M. Scherer (Z. Gesch. der deutsch. Spr., p. 223 seq.), parlant des thèmes des pronoms personnels, se livre à des conjectures dont M. Leskien a fait ressortir le caractère aventureux (Declination, p. 139) ; sur un point cependant le savant germaniste a touché juste sans aucun doute : c’est lorsqu’il restitue pour le pluriel du pronom de la 1e personne un thème contenant une nasale devant l’s : amsma, ansma. Ce n’est pas que les raisons théoriques de M. Scherer soient convaincantes ; mais le germanique uns, unsis ne s’explique que de cette façon. Au lieu de amsma ou ansma, il faut naturellement m̥sna ou n̥sma, d’où sortent avec une égale régularité le got. uns, le skr. asmád, le grec (éol.) ἄμμε = *ἀσμε.

Plusieurs cas d’une nature particulière, celui du nom de nombre cent par exemple, trouveront leur place dans un autre chapitre[1].

2. Syllabes suffixales.

La flexion des thèmes en -an (-en), -man (-men), -van (-ven) demande un examen détaillé qui trouvera mieux sa place dans un chapitre subséquent. Il suffit ici de relever ce qui a trait à la nasale sonante : dans la langue mère, le suffixe perdait son a aux cas dits faibles et très faibles. Dans ces derniers, la désinence commence par une voyelle et la nasale restait consonne ; aux cas « faibles » au contraire elle était obligée de prendre la fonction de voyelle, parce que la désinence commence par une consonne. Là est toute la différence. On a en sanskrit, du thème ukšán :

gén. sing. ukšṇ-ás instr. pl. ukšá-bhis (= ukšn̥-bhis)
dat. sing. ukšṇ-é loc. pl. ukšá-su (= ukšn̥-su)
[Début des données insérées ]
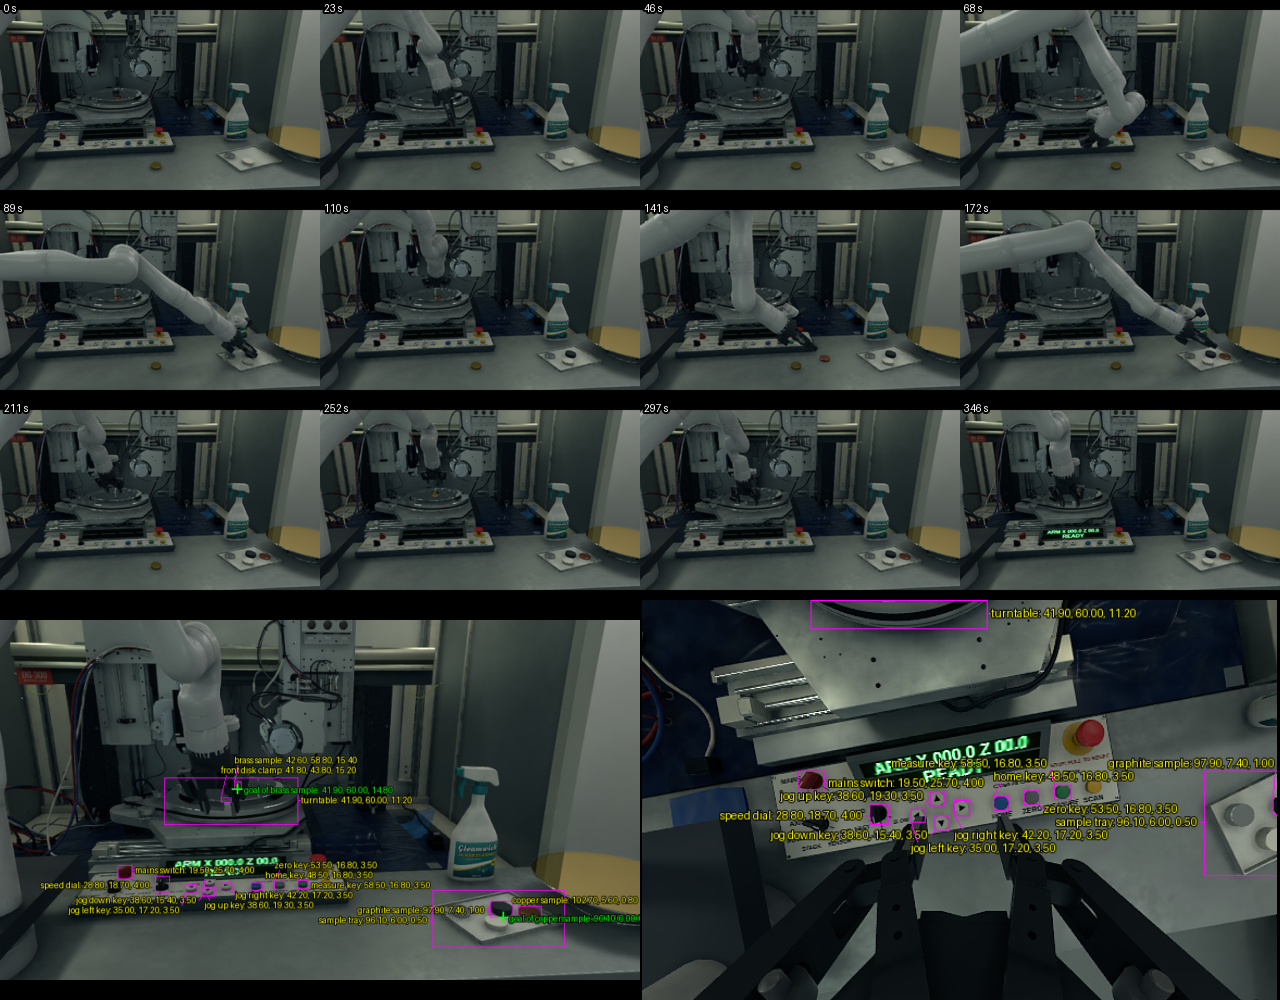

Le grec fait au gén. sing. : ποιμένος, au dat. plur. : ποιμέσι, tous deux hystérogènes. Les anciennes formes ont dû être *ποιμν-ός

  1. Il est possible que la nasale sonante soit représentée en arien par i, u, dans le mot qui signifie langue : skr. ǵihvā́ et ǵuhū́, zd. hizva, hizu ; – l’ancien perse serait izāva selon la restitution de M. Oppert, mais . . āva seul est encore écrit sur le rocher. Comme la consonne qui commence le mot est un véritable Protée linguistique – elle diffère même dans l’iranien vis-à-vis de l’indien – et qu’en lituanien elle devient l, on conviendra que la glose d’Hésychius : λαυχάνη· γλῶσσα trouve son explication la plus naturelle dans la comparaison des mots cités : le thème primitif serait ?-n̥ghū ou ?-n̥gh : de là le lat. d-ingua, le got. t-uggon-, et le gr. *λ-αχϝαν-η, λαυχάνη. Le slave j-ęzy-kŭ montre aussi la sonante. Seul l’ë du lit. l-ëżuv-i-s s’écarte de la forme reconstruite. – Pour l’épenthèse de l’u dans le mot grec cf. plus haut (p. 17) λαυκανίη.